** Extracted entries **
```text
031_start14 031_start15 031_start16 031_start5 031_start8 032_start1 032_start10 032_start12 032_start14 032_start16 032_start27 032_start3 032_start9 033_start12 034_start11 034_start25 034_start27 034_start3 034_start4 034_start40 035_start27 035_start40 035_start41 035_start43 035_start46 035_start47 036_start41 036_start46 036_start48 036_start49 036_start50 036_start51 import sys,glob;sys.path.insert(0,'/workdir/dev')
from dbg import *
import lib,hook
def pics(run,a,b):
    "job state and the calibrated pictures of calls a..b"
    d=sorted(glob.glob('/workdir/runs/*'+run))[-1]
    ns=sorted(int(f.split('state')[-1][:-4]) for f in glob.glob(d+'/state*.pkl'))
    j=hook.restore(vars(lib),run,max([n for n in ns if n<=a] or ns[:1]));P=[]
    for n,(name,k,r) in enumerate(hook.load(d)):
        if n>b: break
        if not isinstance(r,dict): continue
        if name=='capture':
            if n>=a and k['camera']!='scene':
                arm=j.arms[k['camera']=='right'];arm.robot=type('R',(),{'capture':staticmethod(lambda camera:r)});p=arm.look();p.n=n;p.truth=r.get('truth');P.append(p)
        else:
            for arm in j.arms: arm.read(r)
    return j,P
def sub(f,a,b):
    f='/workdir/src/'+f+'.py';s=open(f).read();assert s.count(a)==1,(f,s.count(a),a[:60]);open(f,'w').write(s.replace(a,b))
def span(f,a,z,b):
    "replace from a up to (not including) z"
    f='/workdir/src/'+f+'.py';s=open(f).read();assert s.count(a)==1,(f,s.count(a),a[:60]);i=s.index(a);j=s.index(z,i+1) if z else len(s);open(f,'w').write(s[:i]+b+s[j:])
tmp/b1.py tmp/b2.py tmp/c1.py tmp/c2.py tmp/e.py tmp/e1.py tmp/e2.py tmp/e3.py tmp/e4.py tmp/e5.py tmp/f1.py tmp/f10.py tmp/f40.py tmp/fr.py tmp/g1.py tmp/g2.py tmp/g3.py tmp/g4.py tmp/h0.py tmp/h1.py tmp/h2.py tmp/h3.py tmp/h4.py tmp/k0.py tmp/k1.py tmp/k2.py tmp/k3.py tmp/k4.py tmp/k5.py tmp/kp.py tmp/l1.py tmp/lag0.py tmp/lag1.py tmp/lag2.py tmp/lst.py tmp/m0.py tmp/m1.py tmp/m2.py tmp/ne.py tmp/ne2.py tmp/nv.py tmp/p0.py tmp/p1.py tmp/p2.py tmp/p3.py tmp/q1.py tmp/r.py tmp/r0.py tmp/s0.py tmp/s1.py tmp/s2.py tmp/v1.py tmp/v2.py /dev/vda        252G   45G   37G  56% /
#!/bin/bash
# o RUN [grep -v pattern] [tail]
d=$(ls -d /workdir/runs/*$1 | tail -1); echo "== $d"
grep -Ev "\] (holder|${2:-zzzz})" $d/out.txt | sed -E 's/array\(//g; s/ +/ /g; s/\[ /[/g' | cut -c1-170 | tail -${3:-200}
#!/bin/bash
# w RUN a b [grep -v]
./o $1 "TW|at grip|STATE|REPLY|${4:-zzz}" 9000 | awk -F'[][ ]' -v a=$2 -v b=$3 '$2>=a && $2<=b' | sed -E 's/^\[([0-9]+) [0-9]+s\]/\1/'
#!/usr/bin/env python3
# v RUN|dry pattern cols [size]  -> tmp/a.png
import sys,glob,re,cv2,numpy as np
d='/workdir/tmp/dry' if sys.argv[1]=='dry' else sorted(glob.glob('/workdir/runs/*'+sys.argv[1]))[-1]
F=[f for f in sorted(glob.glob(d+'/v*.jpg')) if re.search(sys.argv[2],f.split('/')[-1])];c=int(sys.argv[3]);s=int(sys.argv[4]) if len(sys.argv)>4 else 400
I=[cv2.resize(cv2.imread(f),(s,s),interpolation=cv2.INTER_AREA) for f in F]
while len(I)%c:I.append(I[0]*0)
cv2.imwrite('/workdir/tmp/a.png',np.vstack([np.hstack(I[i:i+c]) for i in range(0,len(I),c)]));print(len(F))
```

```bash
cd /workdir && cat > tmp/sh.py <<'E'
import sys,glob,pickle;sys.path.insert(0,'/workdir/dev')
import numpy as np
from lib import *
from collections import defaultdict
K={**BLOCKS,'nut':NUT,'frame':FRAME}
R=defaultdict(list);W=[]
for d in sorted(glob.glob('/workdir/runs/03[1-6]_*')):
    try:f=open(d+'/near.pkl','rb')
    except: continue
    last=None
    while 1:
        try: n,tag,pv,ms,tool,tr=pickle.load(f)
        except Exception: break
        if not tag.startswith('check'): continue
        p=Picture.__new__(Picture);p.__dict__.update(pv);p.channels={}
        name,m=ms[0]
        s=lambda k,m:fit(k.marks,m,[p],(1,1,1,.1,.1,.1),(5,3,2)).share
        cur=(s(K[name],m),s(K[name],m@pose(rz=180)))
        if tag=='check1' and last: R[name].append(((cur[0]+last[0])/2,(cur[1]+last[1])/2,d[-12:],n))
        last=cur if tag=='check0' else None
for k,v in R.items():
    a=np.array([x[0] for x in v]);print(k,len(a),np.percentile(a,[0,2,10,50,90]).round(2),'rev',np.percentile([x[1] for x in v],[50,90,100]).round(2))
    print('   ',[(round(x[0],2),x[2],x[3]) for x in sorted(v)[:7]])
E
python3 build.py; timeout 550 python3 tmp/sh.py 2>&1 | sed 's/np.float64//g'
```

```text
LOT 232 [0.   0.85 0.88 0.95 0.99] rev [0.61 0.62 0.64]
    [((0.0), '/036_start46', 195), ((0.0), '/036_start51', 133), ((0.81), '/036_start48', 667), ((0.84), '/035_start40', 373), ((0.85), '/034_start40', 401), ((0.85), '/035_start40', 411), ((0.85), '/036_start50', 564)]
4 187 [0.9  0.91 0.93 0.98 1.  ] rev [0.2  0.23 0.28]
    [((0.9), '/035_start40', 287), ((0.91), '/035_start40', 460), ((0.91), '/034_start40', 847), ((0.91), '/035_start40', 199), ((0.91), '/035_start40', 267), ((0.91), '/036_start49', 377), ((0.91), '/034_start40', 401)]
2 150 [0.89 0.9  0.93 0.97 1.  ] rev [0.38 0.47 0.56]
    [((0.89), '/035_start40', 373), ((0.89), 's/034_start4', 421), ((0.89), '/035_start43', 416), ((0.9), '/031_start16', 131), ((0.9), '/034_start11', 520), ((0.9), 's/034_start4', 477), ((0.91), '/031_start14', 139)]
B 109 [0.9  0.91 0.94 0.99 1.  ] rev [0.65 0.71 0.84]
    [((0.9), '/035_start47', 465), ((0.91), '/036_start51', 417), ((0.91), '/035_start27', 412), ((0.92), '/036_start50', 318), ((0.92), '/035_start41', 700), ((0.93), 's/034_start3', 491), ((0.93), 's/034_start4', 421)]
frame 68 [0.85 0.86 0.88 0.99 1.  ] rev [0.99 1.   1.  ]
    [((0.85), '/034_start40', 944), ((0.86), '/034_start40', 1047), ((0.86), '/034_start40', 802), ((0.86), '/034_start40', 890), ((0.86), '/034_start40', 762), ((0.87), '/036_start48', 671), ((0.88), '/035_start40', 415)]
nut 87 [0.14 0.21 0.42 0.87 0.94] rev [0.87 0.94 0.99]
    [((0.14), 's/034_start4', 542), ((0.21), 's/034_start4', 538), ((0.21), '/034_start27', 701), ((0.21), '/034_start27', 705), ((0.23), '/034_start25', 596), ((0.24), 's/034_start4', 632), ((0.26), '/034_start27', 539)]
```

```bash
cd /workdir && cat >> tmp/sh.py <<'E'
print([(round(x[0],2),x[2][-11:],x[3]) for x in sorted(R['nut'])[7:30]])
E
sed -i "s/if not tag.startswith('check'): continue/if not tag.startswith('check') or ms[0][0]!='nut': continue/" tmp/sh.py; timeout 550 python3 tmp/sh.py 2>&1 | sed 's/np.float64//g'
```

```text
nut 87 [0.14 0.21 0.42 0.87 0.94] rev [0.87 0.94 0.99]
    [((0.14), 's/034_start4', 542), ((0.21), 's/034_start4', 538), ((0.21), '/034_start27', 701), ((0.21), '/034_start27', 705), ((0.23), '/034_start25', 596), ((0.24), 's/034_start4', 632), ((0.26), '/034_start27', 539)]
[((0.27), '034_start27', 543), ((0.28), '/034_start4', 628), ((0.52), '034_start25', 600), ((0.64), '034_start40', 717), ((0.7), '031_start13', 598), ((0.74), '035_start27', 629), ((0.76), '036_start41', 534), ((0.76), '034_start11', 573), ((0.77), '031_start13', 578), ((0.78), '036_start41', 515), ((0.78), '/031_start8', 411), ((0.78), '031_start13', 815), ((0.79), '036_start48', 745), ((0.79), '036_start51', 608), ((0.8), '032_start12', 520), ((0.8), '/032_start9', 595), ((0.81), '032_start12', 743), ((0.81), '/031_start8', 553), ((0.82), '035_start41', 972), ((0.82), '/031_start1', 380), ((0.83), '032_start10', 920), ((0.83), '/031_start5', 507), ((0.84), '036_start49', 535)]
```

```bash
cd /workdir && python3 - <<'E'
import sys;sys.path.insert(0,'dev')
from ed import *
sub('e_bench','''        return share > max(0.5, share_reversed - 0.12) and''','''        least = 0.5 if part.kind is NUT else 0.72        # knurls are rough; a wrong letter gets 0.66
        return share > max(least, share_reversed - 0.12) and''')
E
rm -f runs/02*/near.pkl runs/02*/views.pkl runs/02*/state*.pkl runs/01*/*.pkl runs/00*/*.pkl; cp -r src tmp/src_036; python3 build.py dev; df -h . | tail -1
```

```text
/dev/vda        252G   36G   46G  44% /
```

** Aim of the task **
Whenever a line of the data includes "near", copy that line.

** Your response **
    try:f=open(d+'/near.pkl','rb')
rm -f runs/02*/near.pkl runs/02*/views.pkl runs/02*/state*.pkl runs/01*/*.pkl runs/00*/*.pkl; cp -r src tmp/src_036; python3 build.py dev; df -h . | tail -1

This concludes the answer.